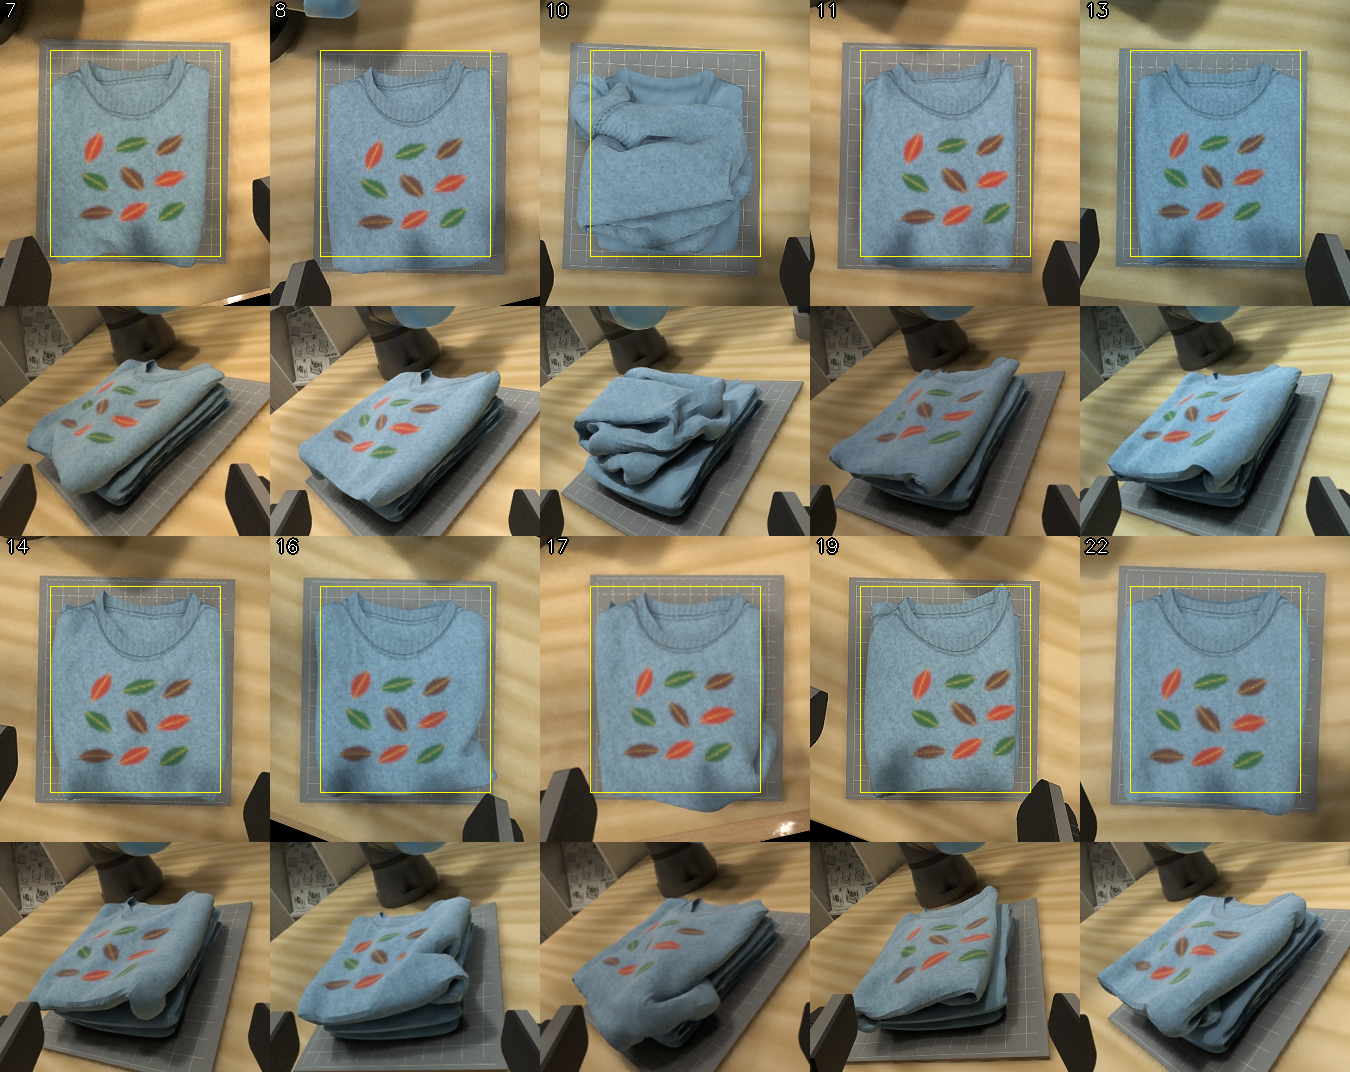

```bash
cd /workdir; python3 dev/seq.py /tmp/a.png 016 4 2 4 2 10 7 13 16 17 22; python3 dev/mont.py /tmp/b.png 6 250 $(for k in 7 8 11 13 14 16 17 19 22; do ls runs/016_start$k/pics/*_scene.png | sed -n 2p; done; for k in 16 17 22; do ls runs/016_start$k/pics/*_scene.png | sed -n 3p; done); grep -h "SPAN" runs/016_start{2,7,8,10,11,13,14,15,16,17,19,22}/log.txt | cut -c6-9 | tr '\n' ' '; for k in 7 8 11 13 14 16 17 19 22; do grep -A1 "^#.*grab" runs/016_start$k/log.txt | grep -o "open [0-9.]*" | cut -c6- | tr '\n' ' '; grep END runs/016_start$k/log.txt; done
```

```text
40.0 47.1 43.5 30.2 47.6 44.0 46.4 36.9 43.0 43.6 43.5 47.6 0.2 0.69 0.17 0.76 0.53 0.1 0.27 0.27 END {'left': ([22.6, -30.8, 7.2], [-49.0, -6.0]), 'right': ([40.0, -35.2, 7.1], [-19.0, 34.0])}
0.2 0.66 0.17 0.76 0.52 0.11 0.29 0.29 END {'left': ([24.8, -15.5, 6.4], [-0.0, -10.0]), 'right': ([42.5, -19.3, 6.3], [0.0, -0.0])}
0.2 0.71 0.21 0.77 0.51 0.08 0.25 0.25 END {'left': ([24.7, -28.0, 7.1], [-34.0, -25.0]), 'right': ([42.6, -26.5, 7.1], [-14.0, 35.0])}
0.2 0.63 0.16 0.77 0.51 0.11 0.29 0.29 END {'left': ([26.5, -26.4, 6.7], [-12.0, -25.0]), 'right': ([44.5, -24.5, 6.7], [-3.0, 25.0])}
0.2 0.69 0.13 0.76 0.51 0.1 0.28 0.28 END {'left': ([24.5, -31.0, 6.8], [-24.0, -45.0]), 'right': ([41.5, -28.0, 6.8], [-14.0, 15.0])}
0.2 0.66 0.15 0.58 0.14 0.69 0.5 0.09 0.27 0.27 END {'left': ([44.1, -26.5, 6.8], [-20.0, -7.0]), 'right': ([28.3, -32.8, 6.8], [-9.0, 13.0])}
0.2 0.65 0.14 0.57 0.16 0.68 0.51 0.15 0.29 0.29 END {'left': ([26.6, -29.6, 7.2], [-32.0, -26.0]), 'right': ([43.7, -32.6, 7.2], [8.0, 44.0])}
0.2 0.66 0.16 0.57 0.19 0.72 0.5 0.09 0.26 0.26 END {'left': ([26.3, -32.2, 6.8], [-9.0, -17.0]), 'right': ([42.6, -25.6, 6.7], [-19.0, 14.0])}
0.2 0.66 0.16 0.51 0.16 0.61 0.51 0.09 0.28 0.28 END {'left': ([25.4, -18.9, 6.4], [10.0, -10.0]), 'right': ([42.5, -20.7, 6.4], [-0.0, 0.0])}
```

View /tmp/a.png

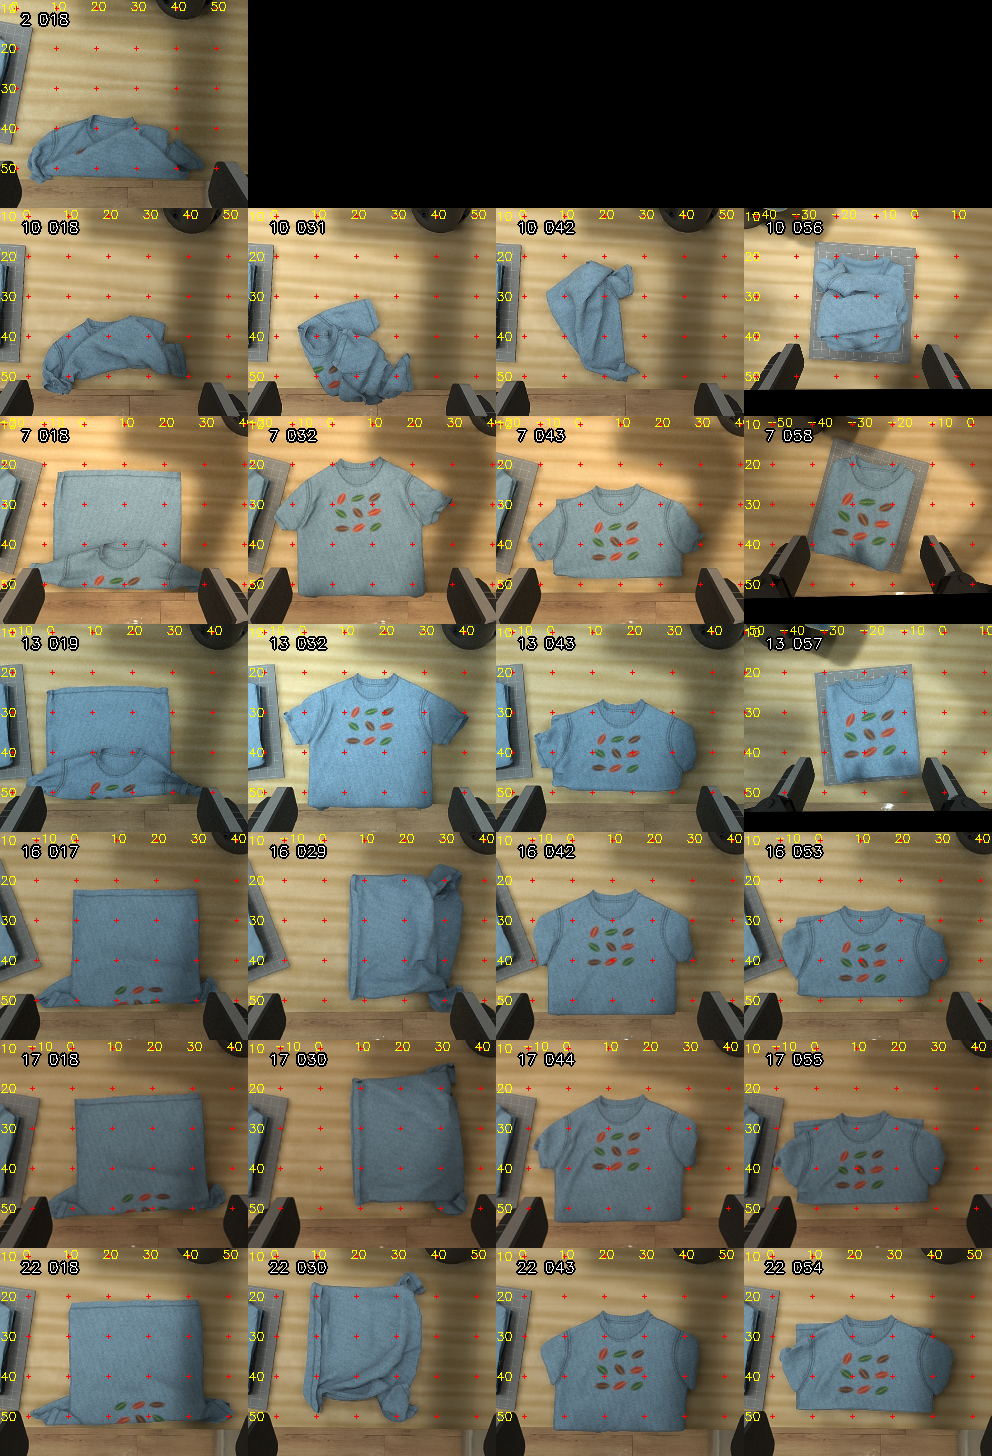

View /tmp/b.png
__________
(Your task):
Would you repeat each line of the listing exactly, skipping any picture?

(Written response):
```bash
cd /workdir; python3 dev/seq.py /tmp/a.png 016 4 2 4 2 10 7 13 16 17 22; python3 dev/mont.py /tmp/b.png 6 250 $(for k in 7 8 11 13 14 16 17 19 22; do ls runs/016_start$k/pics/*_scene.png | sed -n 2p; done; for k in 16 17 22; do ls runs/016_start$k/pics/*_scene.png | sed -n 3p; done); grep -h "SPAN" runs/016_start{2,7,8,10,11,13,14,15,16,17,19,22}/log.txt | cut -c6-9 | tr '\n' ' '; for k in 7 8 11 13 14 16 17 19 22; do grep -A1 "^#.*grab" runs/016_start$k/log.txt | grep -o "open [0-9.]*" | cut -c6- | tr '\n' ' '; grep END runs/016_start$k/log.txt; done
```

```text
40.0 47.1 43.5 30.2 47.6 44.0 46.4 36.9 43.0 43.6 43.5 47.6 0.2 0.69 0.17 0.76 0.53 0.1 0.27 0.27 END {'left': ([22.6, -30.8, 7.2], [-49.0, -6.0]), 'right': ([40.0, -35.2, 7.1], [-19.0, 34.0])}
0.2 0.66 0.17 0.76 0.52 0.11 0.29 0.29 END {'left': ([24.8, -15.5, 6.4], [-0.0, -10.0]), 'right': ([42.5, -19.3, 6.3], [0.0, -0.0])}
0.2 0.71 0.21 0.77 0.51 0.08 0.25 0.25 END {'left': ([24.7, -28.0, 7.1], [-34.0, -25.0]), 'right': ([42.6, -26.5, 7.1], [-14.0, 35.0])}
0.2 0.63 0.16 0.77 0.51 0.11 0.29 0.29 END {'left': ([26.5, -26.4, 6.7], [-12.0, -25.0]), 'right': ([44.5, -24.5, 6.7], [-3.0, 25.0])}
0.2 0.69 0.13 0.76 0.51 0.1 0.28 0.28 END {'left': ([24.5, -31.0, 6.8], [-24.0, -45.0]), 'right': ([41.5, -28.0, 6.8], [-14.0, 15.0])}
0.2 0.66 0.15 0.58 0.14 0.69 0.5 0.09 0.27 0.27 END {'left': ([44.1, -26.5, 6.8], [-20.0, -7.0]), 'right': ([28.3, -32.8, 6.8], [-9.0, 13.0])}
0.2 0.65 0.14 0.57 0.16 0.68 0.51 0.15 0.29 0.29 END {'left': ([26.6, -29.6, 7.2], [-32.0, -26.0]), 'right': ([43.7, -32.6, 7.2], [8.0, 44.0])}
0.2 0.66 0.16 0.57 0.19 0.72 0.5 0.09 0.26 0.26 END {'left': ([26.3, -32.2, 6.8], [-9.0, -17.0]), 'right': ([42.6, -25.6, 6.7], [-19.0, 14.0])}
0.2 0.66 0.16 0.51 0.16 0.61 0.51 0.09 0.28 0.28 END {'left': ([25.4, -18.9, 6.4], [10.0, -10.0]), 'right': ([42.5, -20.7, 6.4], [-0.0, 0.0])}
```

View /tmp/a.png


View /tmp/b.png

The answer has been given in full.